Dentre seus muitos títulos, ela detém o de cidade com o maior número de falantes da língua portuguesa no mundo. Esse foi um dos motivos para sua escolha como lar para o Museu da Língua Portuguesa. Mas, lembremos, São Paulo é como o fogo, que tanto acolhe quanto destrói. Assim, além de ter sido o lugar ideal para abrigar o Museu, também foi o lugar que o presenteou com chamas. Por descuido, irresponsabilidade (ou, pode-se dizer, por maldade, já que ela se manifesta de muitas formas), São Paulo queimou um de seus grandes patrimônios. E no processo destruiu ainda um bem mais valioso que qualquer museu: uma vida humana.
A cidade brilha tanto como um repositório quanto como um gerador de cultura para o Brasil e o mundo. Mas quantos outros patrimônios culturais de São Paulo estarão hoje também à beira do colapso? O estado do Museu do Ipiranga é um bom indicativo. E olhando para nosso legado cultural de forma mais ampla, alguém tem notado algo acontecendo nas escolas públicas de São Paulo? Elas não estão também queimando lentamente?
E para além da cultura e da educação, quantas outras vidas estão se perdendo de forma banal nesta cidade de tantas oportunidades de “fazer a vida”?

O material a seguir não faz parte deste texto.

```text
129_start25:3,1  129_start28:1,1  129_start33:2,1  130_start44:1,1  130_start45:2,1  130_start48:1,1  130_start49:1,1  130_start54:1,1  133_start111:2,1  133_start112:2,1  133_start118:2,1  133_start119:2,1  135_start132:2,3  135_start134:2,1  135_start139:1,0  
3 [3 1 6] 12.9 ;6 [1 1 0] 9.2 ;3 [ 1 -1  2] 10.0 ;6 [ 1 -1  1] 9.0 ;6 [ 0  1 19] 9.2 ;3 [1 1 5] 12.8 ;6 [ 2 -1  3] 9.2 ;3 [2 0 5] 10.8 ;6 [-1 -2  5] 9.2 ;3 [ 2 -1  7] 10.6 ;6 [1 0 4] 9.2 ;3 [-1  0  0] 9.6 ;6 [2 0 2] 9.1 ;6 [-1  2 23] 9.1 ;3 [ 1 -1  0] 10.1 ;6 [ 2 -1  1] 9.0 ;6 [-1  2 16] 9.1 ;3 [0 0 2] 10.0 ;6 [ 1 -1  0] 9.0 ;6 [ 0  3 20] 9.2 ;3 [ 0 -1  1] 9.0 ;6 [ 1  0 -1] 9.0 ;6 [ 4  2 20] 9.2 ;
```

O incêndio do Museu da Língua Portuguesa, a pouco mais de um mês do aniversário da cidade, serve como símbolo da relação ambígua de São Paulo com seu patrimônio cultural e humano. Ela acolhe e abandona, cria e destrói, dá a luz e mata. Ele também nos convida à reflexão e a uma mudança de postura. É bem provável que os poderes públicos, nos níveis municipal, estadual e federal, continuem em sua indiferença (ou, na melhor das hipóteses, atenção insuficiente) aos problemas culturais e humanos da cidade. Mas São Paulo é feita por cada um de nós e todos temos uma parte em fazer dela o que ela é. Cada um tem responsabilidade em fazer com que ela seja a melhor versão possível de si mesma.
Uma coisa é certa. São Paulo seguirá em sua vocação de ser grande. Cabe a nós decidir: grande em quê?
           
Rodrigo Franklin de Sousa - Doutor em Letras pela Universidade de Cambridge e professor da Universidade Presbiteriana Mackenzie.